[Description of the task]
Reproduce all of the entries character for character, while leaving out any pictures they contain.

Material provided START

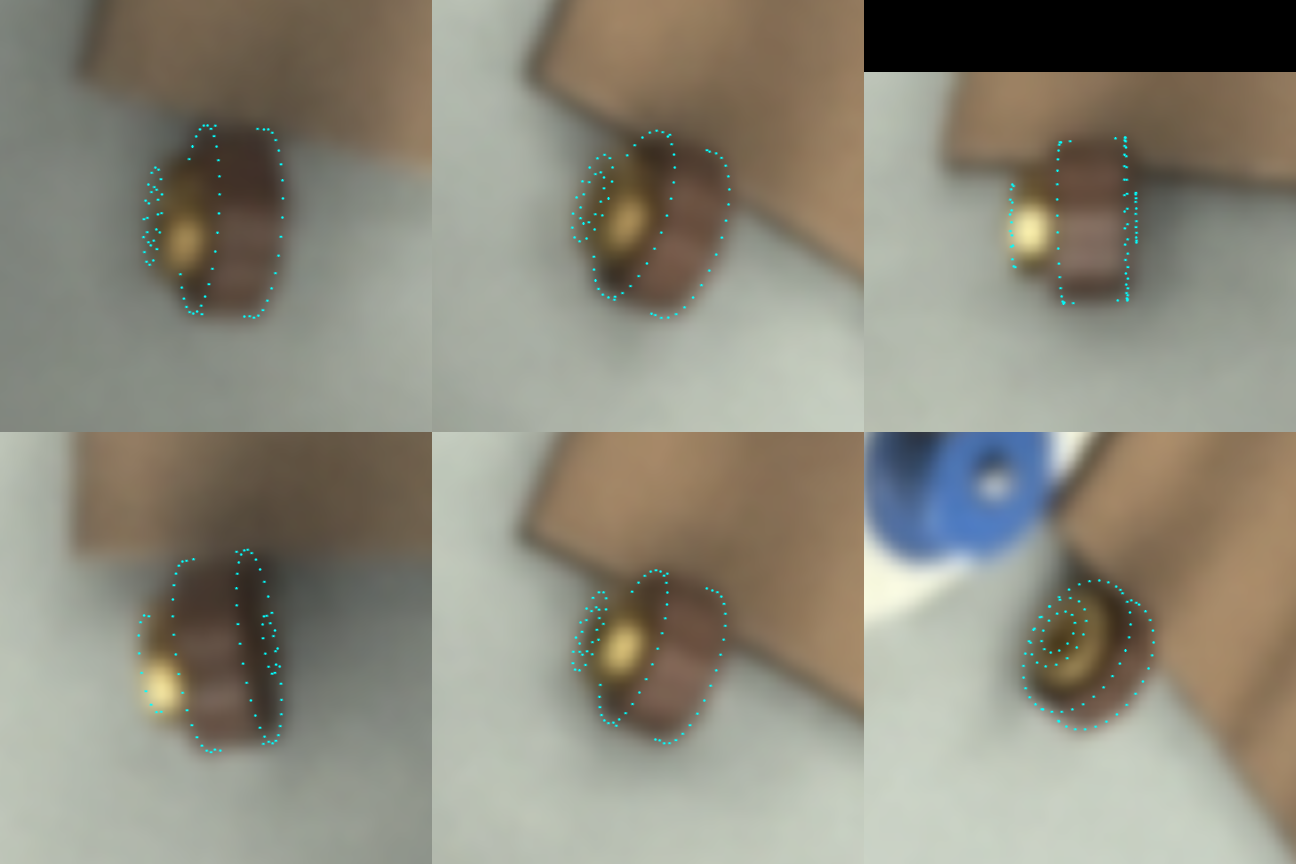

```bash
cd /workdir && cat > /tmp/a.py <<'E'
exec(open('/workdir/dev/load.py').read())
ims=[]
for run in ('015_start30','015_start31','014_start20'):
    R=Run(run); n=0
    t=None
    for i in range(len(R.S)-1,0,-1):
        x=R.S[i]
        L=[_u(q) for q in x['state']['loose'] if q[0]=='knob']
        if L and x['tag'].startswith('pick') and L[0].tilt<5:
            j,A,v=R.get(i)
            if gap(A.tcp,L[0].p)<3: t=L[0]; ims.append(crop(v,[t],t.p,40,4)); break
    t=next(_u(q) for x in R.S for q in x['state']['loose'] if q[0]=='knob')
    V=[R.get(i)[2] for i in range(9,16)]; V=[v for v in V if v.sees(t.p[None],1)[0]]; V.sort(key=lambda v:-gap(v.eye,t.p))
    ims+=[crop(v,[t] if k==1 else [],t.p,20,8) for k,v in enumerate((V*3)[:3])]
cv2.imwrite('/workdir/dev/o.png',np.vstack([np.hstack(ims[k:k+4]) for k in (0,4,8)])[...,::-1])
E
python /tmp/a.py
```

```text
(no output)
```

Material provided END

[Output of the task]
```bash
cd /workdir && cat > /tmp/a.py <<'E'
exec(open('/workdir/dev/load.py').read())
ims=[]
for run in ('015_start30','015_start31','014_start20'):
    R=Run(run); n=0
    t=None
    for i in range(len(R.S)-1,0,-1):
        x=R.S[i]
        L=[_u(q) for q in x['state']['loose'] if q[0]=='knob']
        if L and x['tag'].startswith('pick') and L[0].tilt<5:
            j,A,v=R.get(i)
            if gap(A.tcp,L[0].p)<3: t=L[0]; ims.append(crop(v,[t],t.p,40,4)); break
    t=next(_u(q) for x in R.S for q in x['state']['loose'] if q[0]=='knob')
    V=[R.get(i)[2] for i in range(9,16)]; V=[v for v in V if v.sees(t.p[None],1)[0]]; V.sort(key=lambda v:-gap(v.eye,t.p))
    ims+=[crop(v,[t] if k==1 else [],t.p,20,8) for k,v in enumerate((V*3)[:3])]
cv2.imwrite('/workdir/dev/o.png',np.vstack([np.hstack(ims[k:k+4]) for k in (0,4,8)])[...,::-1])
E
python /tmp/a.py
```

```text
(no output)
```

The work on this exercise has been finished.